Old bags

The Baltimore Sun

Just when plastic bags seemed to have won the contest for customer preference against their chief competitor, paper, a movement has sprung up in Maryland and around the country to disqualify the petroleum-based plastics on environmental grounds.

Indeed, those ubiquitous flimsy shopping sacks are a scourge on the landscape, particularly in waterfront communities such as Annapolis and Baltimore, where officials are considering banning plastic bags largely because of the impact on waterfowl and marine life.

The remedy, though, is not a directed verdict for paper - which comes with its own set of environmental negatives - but forsaking disposable bags entirely. Conscientious consumers, aided by responsible merchants, should discipline themselves to shop as much as possible with reusable totes, and recycle plastic as well as paper when totes are too impractical.

The case against plastic is well made.

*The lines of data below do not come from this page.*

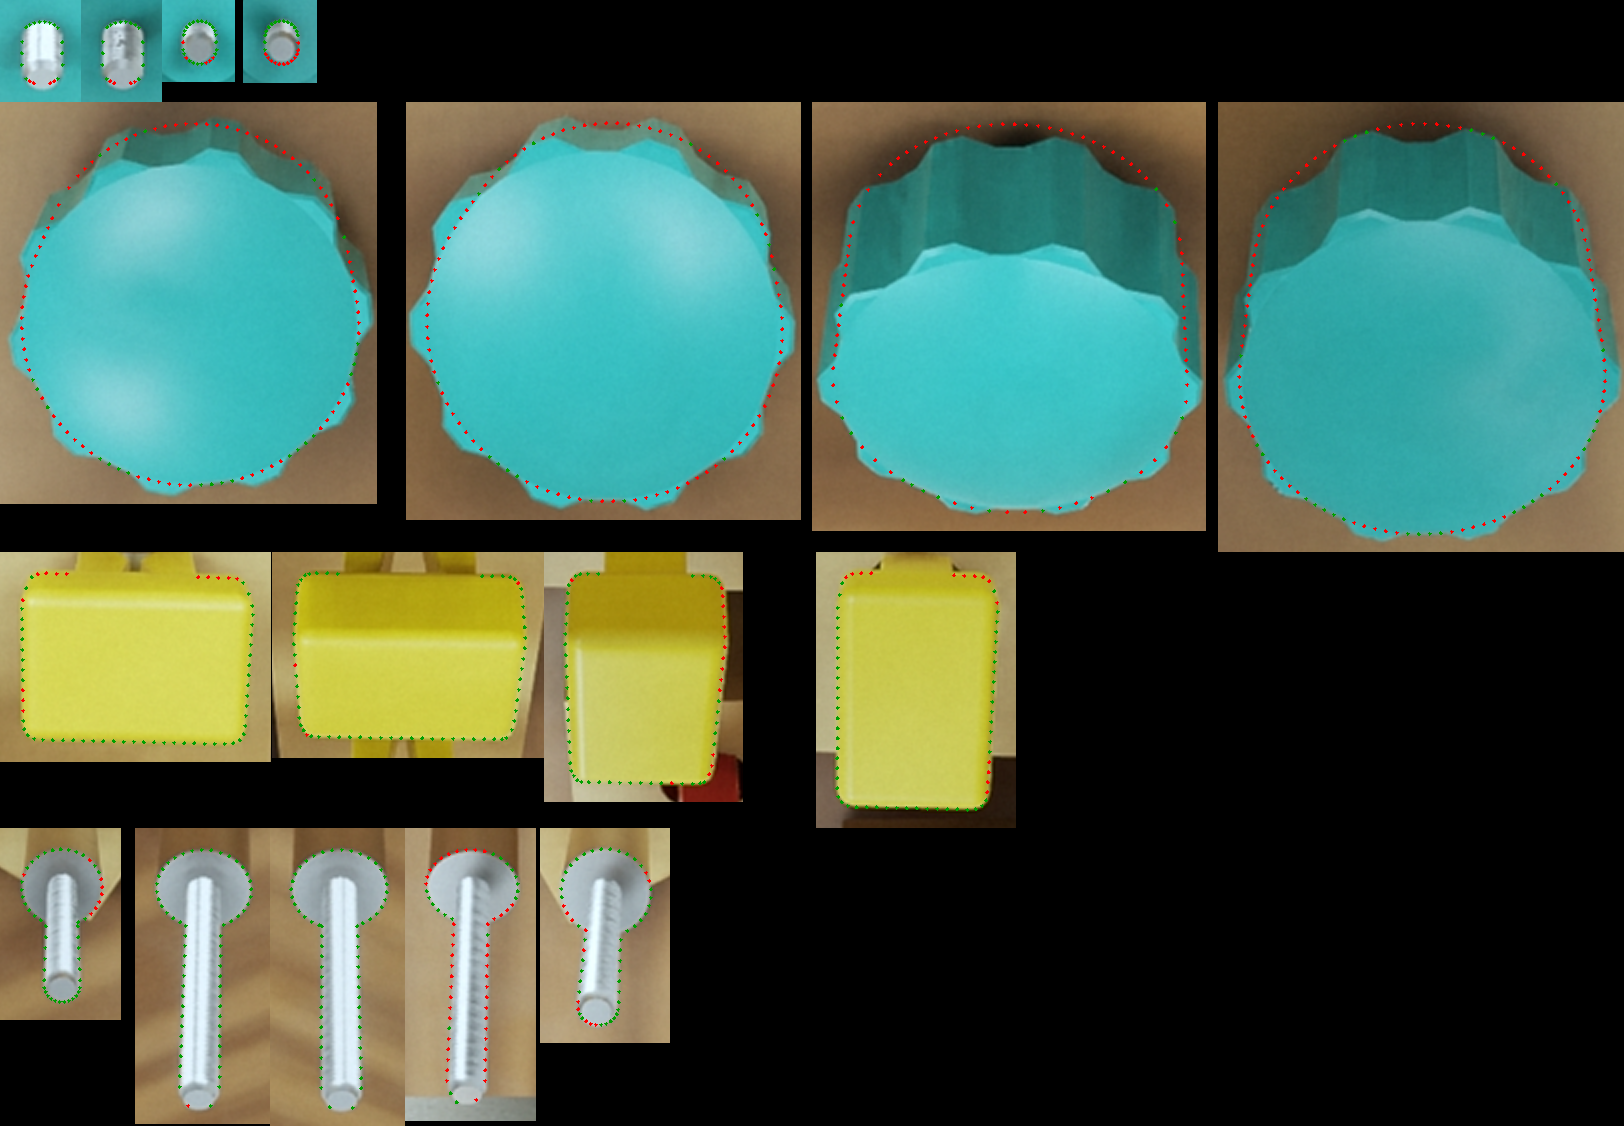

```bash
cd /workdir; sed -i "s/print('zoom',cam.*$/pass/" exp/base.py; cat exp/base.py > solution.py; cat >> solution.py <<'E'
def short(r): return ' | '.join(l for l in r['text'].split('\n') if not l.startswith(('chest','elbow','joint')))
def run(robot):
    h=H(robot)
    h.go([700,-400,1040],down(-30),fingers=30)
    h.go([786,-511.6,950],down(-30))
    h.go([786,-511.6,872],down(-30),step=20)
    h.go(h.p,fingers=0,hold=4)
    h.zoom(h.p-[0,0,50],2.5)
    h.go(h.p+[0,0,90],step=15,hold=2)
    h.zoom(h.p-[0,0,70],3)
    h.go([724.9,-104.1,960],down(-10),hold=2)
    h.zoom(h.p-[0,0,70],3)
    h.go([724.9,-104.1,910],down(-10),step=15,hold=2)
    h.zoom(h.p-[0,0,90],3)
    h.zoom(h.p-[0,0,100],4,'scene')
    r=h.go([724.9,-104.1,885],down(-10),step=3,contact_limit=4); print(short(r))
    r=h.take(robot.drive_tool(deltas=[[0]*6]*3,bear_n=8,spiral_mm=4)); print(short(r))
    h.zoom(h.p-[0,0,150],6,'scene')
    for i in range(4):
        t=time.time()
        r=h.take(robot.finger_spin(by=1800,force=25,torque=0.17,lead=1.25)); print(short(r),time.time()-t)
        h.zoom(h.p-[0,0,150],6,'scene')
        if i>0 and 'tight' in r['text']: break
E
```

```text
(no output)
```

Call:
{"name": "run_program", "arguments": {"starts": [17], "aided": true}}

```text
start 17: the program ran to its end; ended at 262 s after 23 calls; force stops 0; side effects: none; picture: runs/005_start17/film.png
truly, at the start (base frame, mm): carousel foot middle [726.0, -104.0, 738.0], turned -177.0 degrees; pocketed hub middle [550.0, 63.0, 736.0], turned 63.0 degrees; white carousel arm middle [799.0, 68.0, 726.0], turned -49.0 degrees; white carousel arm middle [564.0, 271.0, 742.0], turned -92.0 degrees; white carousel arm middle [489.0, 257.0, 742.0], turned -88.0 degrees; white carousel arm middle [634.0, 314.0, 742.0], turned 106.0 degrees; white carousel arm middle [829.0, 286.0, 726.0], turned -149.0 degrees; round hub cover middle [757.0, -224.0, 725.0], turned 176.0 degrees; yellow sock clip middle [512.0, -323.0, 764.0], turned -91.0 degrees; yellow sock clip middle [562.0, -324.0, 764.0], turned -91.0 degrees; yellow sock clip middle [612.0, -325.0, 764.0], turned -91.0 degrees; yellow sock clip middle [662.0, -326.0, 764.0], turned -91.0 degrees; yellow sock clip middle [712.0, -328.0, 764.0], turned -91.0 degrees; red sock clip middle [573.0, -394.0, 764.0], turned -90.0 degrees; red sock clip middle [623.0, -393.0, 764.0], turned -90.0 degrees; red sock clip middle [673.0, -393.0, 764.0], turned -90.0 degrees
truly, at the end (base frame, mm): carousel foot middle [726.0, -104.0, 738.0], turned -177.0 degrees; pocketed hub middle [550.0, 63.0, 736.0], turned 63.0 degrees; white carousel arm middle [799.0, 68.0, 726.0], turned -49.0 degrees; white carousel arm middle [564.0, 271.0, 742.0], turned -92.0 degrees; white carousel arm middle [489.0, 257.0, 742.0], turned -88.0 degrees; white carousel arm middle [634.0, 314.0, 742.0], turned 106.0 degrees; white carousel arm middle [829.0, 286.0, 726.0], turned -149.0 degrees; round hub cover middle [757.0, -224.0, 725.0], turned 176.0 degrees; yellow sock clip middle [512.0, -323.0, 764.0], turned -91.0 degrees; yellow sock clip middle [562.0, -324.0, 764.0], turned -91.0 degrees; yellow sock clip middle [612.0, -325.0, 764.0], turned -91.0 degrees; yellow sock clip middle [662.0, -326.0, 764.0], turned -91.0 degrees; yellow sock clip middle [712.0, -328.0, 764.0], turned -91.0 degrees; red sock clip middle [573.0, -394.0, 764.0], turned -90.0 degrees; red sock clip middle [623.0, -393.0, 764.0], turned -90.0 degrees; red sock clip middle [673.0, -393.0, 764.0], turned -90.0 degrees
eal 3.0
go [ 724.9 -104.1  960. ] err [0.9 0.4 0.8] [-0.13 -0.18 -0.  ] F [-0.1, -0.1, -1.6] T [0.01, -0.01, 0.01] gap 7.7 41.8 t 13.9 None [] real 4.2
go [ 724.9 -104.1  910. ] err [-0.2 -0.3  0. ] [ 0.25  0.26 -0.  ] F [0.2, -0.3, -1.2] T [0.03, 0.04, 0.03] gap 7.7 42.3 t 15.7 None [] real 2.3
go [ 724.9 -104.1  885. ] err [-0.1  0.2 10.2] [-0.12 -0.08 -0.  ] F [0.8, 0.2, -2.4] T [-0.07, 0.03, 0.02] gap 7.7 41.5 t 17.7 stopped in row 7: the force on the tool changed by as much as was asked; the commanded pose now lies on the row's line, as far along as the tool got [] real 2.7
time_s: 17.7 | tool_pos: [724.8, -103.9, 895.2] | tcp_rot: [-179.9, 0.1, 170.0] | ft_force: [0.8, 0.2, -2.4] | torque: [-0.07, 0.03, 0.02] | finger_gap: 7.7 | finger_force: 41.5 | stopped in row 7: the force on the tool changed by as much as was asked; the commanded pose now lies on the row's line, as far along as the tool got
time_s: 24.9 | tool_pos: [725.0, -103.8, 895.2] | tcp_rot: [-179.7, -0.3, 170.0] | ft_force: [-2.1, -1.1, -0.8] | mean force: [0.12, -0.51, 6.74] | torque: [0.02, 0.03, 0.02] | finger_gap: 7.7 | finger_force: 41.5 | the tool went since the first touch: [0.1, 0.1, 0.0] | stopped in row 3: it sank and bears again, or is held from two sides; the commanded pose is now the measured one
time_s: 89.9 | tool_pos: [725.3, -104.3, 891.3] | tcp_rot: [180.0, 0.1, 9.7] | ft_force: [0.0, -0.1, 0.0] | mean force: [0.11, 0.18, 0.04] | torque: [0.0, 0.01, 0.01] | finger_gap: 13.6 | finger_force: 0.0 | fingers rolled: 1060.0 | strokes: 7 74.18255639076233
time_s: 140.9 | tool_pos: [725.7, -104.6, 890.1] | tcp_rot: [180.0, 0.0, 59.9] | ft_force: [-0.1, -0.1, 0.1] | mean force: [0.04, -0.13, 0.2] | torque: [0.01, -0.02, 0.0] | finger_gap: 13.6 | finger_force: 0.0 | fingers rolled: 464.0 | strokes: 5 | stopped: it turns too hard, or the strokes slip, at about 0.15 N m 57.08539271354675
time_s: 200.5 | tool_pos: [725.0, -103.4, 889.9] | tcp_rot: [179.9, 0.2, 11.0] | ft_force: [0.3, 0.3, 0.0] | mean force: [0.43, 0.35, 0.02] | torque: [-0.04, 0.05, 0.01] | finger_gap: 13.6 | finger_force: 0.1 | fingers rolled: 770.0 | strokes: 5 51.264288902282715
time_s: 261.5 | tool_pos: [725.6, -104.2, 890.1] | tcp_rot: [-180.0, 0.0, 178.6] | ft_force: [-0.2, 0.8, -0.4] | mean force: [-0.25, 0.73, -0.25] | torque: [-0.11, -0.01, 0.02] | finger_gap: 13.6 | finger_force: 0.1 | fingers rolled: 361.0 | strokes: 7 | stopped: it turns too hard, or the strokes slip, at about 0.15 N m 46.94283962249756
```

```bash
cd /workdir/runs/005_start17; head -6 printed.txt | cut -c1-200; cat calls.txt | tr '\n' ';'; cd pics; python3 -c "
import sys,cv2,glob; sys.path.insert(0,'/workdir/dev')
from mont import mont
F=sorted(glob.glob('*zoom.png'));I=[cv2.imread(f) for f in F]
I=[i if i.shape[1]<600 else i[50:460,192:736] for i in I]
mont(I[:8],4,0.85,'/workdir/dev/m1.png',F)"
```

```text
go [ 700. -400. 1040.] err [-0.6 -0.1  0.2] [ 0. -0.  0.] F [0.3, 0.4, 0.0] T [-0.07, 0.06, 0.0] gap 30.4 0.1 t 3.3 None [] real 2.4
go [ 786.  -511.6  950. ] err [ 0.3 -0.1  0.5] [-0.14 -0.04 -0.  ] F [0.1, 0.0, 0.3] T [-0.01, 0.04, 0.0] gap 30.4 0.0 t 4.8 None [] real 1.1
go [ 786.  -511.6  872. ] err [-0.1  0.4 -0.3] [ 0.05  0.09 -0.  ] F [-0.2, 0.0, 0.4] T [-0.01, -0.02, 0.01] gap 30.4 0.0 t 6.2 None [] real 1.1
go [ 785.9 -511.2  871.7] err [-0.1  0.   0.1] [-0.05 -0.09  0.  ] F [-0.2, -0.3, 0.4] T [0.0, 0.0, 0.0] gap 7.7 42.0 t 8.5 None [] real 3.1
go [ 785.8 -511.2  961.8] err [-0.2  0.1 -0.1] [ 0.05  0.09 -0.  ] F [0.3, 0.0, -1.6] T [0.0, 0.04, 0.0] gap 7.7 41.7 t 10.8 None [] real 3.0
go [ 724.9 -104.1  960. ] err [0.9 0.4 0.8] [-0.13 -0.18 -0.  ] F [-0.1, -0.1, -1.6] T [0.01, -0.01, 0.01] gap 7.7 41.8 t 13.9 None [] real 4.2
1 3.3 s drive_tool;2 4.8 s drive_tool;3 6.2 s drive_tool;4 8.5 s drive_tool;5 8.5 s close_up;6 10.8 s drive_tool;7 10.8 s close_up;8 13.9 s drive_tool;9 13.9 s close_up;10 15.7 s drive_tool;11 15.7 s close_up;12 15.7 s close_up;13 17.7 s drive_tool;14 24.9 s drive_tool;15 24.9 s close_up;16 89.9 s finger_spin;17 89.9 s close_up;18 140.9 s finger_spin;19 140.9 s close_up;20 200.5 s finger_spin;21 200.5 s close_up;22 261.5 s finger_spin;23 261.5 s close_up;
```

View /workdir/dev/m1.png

The bags are made from oil, a scarce resource upon which the nation is far too dependent. They linger almost forever in landfills. And as litter, the feather-light plastic bags simply take flight, winding up in trees or billowing along in waterways, where they are mistaken for jellyfish and tie up the insides of creatures that try to make them a meal.

But heavier paper bags require more energy to produce and transport, thus creating more pollution. A third option is needed.

Damage from plastic bags could be minimized simply by boosting their recycling rate in this country, now at a pitiful 5 percent. They can be included in residential recycling bins, in some places serving as wrapping for recycled newspapers, or can be returned to grocery stores for reuse or recycling there. Giant Food, for example, shaves 3 cents off the grocery bill for each bag that makes a second or third trip home, and also collected enough returned bags in bins outside its stores last year to see 3 million pounds of plastic converted into backyard decks.

By far the preferable approach is to minimize the use of plastic and paper bags as much as possible. Debates now going in the Annapolis and Baltimore city councils can be most valuable if they educate consumers about how much difference they can make through such simple gestures as bringing along an empty tote when they shop.

Annapolis is planning to distribute such totes to each of its households. Merchants, desperate to avoid a costly plastic ban, should help by promoting tote use. Prohibition isn't always the best answer.